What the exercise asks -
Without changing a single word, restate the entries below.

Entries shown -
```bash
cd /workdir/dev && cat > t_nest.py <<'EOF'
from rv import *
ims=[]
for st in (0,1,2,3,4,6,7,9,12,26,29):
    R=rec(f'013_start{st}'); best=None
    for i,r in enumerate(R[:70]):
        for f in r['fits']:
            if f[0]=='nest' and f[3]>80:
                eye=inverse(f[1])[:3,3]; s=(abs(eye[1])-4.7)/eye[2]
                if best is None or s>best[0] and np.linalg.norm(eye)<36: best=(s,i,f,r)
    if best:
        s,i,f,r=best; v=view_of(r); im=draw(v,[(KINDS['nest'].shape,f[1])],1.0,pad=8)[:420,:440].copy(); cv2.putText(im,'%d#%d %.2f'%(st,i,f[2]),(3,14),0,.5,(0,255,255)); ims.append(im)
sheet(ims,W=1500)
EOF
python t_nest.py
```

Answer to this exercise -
```bash
cd /workdir/dev && cat > t_nest.py <<'EOF'
from rv import *
ims=[]
for st in (0,1,2,3,4,6,7,9,12,26,29):
    R=rec(f'013_start{st}'); best=None
    for i,r in enumerate(R[:70]):
        for f in r['fits']:
            if f[0]=='nest' and f[3]>80:
                eye=inverse(f[1])[:3,3]; s=(abs(eye[1])-4.7)/eye[2]
                if best is None or s>best[0] and np.linalg.norm(eye)<36: best=(s,i,f,r)
    if best:
        s,i,f,r=best; v=view_of(r); im=draw(v,[(KINDS['nest'].shape,f[1])],1.0,pad=8)[:420,:440].copy(); cv2.putText(im,'%d#%d %.2f'%(st,i,f[2]),(3,14),0,.5,(0,255,255)); ims.append(im)
sheet(ims,W=1500)
EOF
python t_nest.py
```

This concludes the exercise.